No ano passado, Estado de Guerra, da americana Kathryn Bigelow, acompanhava uma brigada de desmantelamento de explosivos no Iraque. E fazia-o de uma forma tão subtil, tão contida, tão diluída e singular como uma marca de água. E no entanto, rebentou como uma bomba de fragmentação nos Óscares de 2010, e deixou estilhaços por todos os lados. Que atingiram não só os ruidosos e verdadeiramente bombásticos favoritos, dados como “adquiridos”, mas também – e isto é mais importante – estouraram com um certo modo de conseguir a neutralidade nos filmes de guerra, que não é necessariamente uma imparcialidade descomprometida. Mas se o filme vencedor de Bigelow foi um verdadeiro filme-bomba, que nos deixou uma cratera na alma, o filme da dinamarquesa Sussane Bier, Um Mundo Melhor, (estreia-se hoje, dia 7), que venceu o Óscar 2011 para Melhor Filme Estrangeiro, apenas deixa estalar a bomba, tão obviamente estrepitosa e, no final, não fica cratera, nem estilhaços, nem nada. O filme da dinamarquesa acaba por ser, estranhamente, demasiado americano para uma nórdica. Muito mais do que o da própria Bigelow.

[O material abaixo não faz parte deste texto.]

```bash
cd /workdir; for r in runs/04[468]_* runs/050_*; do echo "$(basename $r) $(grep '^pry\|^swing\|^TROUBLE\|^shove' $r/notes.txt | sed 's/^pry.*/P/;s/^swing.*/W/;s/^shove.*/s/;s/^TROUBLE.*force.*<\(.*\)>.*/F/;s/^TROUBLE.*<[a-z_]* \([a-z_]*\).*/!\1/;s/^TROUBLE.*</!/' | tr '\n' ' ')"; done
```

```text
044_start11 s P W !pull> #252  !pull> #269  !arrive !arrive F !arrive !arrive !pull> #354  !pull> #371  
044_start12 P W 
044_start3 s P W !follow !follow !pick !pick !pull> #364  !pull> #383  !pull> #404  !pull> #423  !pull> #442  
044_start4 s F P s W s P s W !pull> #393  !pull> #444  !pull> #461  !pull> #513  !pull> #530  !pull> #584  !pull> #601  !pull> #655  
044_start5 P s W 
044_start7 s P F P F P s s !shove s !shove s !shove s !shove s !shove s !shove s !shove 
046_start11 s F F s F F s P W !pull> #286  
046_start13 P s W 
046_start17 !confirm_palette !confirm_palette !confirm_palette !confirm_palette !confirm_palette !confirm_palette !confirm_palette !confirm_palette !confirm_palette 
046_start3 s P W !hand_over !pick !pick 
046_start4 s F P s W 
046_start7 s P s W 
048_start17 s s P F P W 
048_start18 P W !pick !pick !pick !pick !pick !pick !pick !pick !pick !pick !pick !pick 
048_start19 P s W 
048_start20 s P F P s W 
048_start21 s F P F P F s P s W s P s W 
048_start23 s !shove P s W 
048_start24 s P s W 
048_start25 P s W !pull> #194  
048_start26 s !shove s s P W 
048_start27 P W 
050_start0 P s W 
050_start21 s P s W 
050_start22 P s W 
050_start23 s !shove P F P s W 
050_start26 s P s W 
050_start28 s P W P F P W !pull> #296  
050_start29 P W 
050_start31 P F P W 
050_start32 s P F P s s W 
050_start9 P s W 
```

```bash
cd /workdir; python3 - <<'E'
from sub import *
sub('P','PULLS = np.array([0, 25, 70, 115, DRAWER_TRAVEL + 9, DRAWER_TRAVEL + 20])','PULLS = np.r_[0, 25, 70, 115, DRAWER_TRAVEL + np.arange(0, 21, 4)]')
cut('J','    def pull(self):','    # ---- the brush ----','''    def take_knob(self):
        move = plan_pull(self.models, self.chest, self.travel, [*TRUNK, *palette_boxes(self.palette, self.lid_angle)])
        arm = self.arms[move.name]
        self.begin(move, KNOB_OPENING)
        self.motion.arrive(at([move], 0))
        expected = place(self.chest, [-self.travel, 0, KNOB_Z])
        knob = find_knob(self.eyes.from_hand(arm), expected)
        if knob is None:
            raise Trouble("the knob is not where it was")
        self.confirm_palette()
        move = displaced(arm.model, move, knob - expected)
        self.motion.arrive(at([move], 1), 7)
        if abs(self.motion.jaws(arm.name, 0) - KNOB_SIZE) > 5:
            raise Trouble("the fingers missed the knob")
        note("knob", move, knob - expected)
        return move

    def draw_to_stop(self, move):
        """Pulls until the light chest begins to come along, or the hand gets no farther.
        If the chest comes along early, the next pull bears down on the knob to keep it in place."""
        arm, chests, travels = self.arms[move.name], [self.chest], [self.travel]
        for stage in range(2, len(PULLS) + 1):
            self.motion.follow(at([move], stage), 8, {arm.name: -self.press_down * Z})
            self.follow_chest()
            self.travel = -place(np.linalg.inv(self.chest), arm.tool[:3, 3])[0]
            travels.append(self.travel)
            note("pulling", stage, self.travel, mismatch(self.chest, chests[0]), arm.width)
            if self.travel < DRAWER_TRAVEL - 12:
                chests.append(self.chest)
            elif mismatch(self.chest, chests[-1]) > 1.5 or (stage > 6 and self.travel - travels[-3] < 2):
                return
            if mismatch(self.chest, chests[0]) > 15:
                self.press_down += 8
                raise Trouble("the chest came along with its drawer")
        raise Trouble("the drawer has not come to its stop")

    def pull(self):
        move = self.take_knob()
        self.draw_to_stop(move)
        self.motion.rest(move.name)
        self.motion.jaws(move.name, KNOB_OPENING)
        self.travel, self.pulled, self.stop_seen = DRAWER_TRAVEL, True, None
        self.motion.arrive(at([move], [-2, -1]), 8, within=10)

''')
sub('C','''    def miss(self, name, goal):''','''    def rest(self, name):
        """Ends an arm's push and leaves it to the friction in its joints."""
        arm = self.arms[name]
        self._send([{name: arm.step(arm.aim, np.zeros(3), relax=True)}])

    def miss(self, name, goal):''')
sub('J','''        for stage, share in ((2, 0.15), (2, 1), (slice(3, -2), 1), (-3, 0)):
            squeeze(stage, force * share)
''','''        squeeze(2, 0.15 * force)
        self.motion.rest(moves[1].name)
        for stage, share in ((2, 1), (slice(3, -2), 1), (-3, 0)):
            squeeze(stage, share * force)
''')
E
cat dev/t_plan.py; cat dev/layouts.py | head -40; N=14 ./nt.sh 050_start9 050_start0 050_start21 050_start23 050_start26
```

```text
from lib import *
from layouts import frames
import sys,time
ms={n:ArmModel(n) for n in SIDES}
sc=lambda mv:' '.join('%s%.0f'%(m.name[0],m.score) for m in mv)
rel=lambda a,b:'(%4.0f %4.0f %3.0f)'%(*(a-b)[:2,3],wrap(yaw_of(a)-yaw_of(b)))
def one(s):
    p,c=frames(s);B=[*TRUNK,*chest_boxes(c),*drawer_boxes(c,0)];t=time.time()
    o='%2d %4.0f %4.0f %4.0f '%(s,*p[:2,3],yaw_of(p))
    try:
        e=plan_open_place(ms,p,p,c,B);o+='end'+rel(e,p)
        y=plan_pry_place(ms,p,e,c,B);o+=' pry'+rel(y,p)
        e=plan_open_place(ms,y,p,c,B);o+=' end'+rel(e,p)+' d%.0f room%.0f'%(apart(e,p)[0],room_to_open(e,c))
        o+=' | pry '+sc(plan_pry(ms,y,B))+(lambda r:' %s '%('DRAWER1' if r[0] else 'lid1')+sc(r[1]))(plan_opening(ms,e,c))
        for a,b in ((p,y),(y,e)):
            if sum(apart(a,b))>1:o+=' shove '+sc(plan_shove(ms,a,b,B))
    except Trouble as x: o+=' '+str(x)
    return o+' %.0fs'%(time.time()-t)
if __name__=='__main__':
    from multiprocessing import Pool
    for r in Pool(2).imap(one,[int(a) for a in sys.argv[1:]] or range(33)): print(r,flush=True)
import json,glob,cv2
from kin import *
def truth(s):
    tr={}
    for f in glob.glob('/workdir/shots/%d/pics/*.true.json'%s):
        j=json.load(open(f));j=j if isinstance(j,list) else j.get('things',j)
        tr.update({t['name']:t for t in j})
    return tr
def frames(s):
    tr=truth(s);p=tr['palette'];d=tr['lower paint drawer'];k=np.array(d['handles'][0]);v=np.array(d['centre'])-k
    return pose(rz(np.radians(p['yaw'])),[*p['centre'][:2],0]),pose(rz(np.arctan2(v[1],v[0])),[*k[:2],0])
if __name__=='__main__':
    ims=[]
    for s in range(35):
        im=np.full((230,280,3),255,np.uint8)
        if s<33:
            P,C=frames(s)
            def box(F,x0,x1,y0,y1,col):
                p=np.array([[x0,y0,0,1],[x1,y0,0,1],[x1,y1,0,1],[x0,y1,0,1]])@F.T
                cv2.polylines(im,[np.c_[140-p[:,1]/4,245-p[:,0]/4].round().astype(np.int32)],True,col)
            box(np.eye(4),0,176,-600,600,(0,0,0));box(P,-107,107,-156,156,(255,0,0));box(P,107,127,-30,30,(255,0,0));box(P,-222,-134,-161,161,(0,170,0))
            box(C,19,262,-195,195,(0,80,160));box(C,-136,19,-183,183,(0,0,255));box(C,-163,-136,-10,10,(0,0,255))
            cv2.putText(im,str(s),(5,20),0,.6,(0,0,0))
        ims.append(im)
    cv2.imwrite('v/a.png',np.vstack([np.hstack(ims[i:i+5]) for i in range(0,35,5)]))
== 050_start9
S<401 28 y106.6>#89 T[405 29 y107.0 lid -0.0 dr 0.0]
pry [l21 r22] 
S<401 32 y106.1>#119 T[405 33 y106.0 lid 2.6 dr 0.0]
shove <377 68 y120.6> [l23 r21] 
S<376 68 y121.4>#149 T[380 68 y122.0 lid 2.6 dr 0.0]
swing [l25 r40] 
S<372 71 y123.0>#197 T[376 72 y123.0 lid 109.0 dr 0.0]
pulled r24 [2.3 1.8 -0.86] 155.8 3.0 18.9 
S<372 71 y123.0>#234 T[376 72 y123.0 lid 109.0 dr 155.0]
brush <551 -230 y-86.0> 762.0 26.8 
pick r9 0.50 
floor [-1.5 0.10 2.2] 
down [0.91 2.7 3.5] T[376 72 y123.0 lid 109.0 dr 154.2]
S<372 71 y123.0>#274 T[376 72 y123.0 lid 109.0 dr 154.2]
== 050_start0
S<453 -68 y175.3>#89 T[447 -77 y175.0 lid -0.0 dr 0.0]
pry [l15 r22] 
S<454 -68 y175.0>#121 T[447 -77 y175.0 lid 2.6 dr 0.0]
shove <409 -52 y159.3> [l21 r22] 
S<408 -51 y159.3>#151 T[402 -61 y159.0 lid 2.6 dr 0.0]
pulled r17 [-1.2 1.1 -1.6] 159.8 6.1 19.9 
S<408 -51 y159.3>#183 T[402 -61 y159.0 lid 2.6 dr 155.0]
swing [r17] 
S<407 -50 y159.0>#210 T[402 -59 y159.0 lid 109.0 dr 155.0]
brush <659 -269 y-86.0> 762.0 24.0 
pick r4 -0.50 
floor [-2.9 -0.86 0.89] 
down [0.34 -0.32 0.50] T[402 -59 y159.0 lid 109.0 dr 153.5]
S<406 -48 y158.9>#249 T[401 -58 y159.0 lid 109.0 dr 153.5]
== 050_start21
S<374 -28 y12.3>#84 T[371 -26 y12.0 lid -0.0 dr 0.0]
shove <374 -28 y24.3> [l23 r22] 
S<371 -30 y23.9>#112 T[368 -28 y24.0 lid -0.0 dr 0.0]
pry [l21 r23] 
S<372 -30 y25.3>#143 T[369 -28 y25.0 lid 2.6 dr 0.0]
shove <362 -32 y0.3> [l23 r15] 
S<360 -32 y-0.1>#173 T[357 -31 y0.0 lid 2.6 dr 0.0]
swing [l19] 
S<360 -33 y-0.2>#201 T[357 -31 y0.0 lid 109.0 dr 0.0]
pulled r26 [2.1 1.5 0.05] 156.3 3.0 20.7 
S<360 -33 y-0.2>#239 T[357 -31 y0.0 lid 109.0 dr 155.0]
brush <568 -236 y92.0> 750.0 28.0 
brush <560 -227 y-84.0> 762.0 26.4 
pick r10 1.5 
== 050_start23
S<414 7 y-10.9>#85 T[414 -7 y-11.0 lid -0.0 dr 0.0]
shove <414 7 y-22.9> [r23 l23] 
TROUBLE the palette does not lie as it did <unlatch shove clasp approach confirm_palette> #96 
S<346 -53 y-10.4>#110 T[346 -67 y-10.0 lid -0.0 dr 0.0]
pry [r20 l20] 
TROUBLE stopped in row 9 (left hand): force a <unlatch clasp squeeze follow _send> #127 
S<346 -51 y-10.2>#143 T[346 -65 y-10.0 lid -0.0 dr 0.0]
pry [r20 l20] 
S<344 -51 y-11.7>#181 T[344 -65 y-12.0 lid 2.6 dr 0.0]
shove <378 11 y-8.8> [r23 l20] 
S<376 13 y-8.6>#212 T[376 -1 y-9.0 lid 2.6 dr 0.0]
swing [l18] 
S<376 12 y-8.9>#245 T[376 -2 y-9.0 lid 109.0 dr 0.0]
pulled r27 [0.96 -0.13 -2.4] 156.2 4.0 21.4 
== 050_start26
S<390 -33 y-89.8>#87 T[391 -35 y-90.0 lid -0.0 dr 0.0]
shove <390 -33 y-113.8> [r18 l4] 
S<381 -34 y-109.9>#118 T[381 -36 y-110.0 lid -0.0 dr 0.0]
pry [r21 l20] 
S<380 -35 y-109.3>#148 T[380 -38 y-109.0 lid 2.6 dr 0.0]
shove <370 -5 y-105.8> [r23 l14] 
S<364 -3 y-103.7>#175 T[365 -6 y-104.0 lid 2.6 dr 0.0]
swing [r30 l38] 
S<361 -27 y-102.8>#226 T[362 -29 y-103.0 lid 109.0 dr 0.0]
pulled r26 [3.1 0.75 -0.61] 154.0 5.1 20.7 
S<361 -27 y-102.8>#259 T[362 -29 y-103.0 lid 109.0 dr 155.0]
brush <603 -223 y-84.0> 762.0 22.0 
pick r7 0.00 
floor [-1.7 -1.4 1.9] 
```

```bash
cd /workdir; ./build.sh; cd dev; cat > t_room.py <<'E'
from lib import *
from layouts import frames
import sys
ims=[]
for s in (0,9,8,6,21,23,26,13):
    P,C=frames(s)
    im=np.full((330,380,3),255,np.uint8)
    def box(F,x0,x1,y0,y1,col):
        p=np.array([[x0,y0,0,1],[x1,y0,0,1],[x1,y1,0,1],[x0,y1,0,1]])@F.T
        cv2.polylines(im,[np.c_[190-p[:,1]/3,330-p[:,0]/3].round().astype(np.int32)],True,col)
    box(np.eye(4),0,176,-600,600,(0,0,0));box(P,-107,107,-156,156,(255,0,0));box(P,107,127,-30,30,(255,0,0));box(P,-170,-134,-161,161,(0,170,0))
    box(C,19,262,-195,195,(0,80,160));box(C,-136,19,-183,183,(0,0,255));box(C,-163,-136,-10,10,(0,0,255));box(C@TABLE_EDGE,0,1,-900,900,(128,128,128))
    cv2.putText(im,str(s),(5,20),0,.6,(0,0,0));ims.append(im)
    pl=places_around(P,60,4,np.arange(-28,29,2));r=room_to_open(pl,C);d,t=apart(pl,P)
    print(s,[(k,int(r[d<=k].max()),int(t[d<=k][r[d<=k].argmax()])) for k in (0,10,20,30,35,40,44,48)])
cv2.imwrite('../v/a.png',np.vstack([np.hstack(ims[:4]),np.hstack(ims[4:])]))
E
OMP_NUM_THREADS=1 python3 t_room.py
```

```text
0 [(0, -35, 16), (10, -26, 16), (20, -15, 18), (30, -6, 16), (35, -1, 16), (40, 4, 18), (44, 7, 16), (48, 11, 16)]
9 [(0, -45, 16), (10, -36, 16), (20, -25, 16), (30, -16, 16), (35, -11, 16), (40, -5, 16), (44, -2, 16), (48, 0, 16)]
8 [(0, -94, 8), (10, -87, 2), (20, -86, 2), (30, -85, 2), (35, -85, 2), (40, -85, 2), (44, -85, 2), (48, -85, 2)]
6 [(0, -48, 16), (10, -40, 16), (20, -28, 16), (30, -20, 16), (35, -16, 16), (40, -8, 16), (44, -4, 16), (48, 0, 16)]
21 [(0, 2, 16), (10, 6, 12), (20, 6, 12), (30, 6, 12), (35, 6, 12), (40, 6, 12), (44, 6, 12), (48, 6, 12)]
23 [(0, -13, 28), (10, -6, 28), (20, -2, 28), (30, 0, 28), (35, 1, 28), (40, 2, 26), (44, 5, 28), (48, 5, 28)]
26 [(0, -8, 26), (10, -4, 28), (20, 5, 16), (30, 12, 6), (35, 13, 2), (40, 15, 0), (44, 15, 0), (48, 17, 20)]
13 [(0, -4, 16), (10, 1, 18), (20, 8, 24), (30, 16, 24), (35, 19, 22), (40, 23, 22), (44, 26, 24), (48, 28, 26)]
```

Mas, apesar de um tom, por vezes ingenuamente didáctico, ou emocionalmente manipulatório, não deixa de ser um filme estimável, funcional, cheio de elegância e bons momentos visuais e excelentes interpretações. Sobretudo teve o mérito de falar de coisas estruturalmente (e acabaram-se os advérbios, nesta página…) incómodas, como a violência atrevessada de metastases em toda a humanidade, seja no melhor dos mundos, numa Dinamarca, cheia de design, civismo e boas intenções, seja no pior dos mundos, num campo de refugiados, no Quénia, cheio de moscas, miséria e farrapos humanos.
Na verdade, no ano em que uma vaga de umbiguismo invadiu a cerimónia dos Óscares – ora era o rei atormentado pela sua gaguez, ora era a bailarina atormentada pelo seu perfeccionismo (e tal…), ora o boxeur atormentado pela maldição familiar e pelos socos na cabeça, ora alpinista, coitado, atormentado pela sua imprevidência e pelo braço entalado, ora uns brinquendos atormentados por uma crise existencial,- Um Mundo Melhor teve o mérito de se deslocalizar do drama privado e de se focar no universalismo da condição humana. Que não se pode embelezar, nem compadecer, porque é mesmo assim, o homem é o lobo do homem, já toda a gente sabe.
Jet-lag
Sobretudo Um Mundo Melhor tem o encanto de nos provocar uma espécie de jet lag visual, através de um médico sem fronteiras sueco, que transita do espaço asséptico dos meninos louros do primeiro mundo para o espaço poeirento dos meninos negros do terceiro. Enquanto no “lixo ocidental” a violência insinua-se com um bando de miúdos mauzões que esvaziam uns pneus de bicicleta dos outros, e exercem bullyng escolar -, naqueles campos de refugidos apocalípticos, sem a pacificação de um ramo verde que consiga desabrochar naquele solo estéril de fome e inclemência, o médico tenta salvar mulheres grávidas esventradas por um chefe tribal que se diverte a adivinhar o sexo do feto. E daqui até poderia resultar um efeito provocatório interessante de contraste. Só que o filme acaba por explorar o sentimento de culpa ocidental, e explanar a tese de que a violência não escolhe latitudes geográficas. Simplesmente alastra, como uma doença altamente contagiosa, tipo sarna. Mas não deixa de ser irónico como um filme como o de Michael Haneke, Laço Branco, onde se viam as sementes de violência a germinar, de forma lenta e insidiosa, como se dentro de um tubo de laboratório, tenha ficado sem estatueta de Melhor Filme Estrangeiro o ano passado (em detrimento do também excepcional No Segredo dos Teus Olhos), enquanto esta lição, de um convencionalismo dramático assumido, e afinal da moral tão cristã e catequista de dar a outra face, tenha arrebanhado um Globo e o Óscar e uma maior adesão da academia. Irónico, sim. Previsível, ainda mais.